そんな湯気の中から生まれたのが、新しい京の点心――「しゅうぱん」どす。
包むのは“空(くう)”――それが京の粋
このしゅうぱん、見た目は肉まんみたいなんやけど、中にはあんが入ってへんのどす。そう、“空洞を包む”んどすえ。
「なんで空を包むの?」と思われるかもしれへんけど、そこには京都らしい考え方があるんどす。 空(くう)を包むことで、焼売を後から迎えたときに初めて完成する。 つまり――余白のうつくしさを味にした点心なんどす。
焼売を待つための、やさしい器
しゅうぱんは、ふんわりした蒸し生地の中に、焼売がちょうどおさまる“空間”を包んであります。 そこに焼売を入れて蒸すと、パンがふくらみながら焼売の香りをやさしく抱きしめてくれるんどす。
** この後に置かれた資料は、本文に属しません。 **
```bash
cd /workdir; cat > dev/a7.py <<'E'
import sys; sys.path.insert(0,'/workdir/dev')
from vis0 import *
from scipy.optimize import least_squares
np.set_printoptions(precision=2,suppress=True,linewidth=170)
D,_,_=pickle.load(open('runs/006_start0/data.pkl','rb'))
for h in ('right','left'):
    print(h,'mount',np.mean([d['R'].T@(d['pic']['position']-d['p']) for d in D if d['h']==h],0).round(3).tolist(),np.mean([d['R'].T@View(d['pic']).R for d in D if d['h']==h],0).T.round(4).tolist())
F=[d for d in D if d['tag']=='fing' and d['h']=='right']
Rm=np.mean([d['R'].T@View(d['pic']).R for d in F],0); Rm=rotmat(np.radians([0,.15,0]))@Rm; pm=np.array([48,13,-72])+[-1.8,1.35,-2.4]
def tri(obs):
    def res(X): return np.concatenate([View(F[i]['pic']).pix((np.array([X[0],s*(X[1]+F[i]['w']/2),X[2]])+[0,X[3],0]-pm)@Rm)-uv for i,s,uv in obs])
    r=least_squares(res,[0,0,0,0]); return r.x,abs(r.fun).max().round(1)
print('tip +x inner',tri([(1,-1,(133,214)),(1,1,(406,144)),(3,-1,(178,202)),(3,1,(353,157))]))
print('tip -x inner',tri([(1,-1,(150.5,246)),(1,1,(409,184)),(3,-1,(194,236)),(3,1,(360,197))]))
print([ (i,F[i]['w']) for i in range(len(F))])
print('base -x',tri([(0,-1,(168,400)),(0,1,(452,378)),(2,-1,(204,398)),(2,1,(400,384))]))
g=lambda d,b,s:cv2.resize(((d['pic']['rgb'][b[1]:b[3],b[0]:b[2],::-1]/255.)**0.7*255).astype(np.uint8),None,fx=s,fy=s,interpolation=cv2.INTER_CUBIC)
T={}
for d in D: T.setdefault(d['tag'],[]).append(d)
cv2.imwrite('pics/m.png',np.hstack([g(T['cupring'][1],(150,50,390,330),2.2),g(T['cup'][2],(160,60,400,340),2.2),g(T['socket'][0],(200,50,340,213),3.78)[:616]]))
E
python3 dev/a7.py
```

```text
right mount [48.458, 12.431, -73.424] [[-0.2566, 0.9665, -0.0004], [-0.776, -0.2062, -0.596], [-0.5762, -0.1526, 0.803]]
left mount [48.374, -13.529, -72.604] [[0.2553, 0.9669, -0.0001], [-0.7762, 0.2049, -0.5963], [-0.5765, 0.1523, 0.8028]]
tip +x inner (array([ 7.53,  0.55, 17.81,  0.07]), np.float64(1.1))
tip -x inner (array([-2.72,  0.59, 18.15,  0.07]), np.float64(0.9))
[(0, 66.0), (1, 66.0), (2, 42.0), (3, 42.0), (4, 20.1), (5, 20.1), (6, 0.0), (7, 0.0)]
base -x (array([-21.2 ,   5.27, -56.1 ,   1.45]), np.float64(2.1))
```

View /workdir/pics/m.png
その様子、まるで「おかえりなさい」と言うてるみたい。 そんなやさしい京の味、どうぞ感じてみておくれやす。
電子レンジでもふわっと温もる
しゅうぱんは中が空いているから、温まりやすくて電子レンジでもふんわり。 忙しい朝や小腹のすいた夜にもぴったりどす。 手間がいらんのに、ひと口食べたらほっと心がほどける――そないな点心なんどす。
空を包んで、心を満たす
焼売をひとつ入れて食べたら、肉汁がじゅわり、パンがふんわり。 空っぽの中に、しあわせがふくらんでいく感じ。 きっとそれは、“空を包んで、心を満たす”ということなんどすなぁ。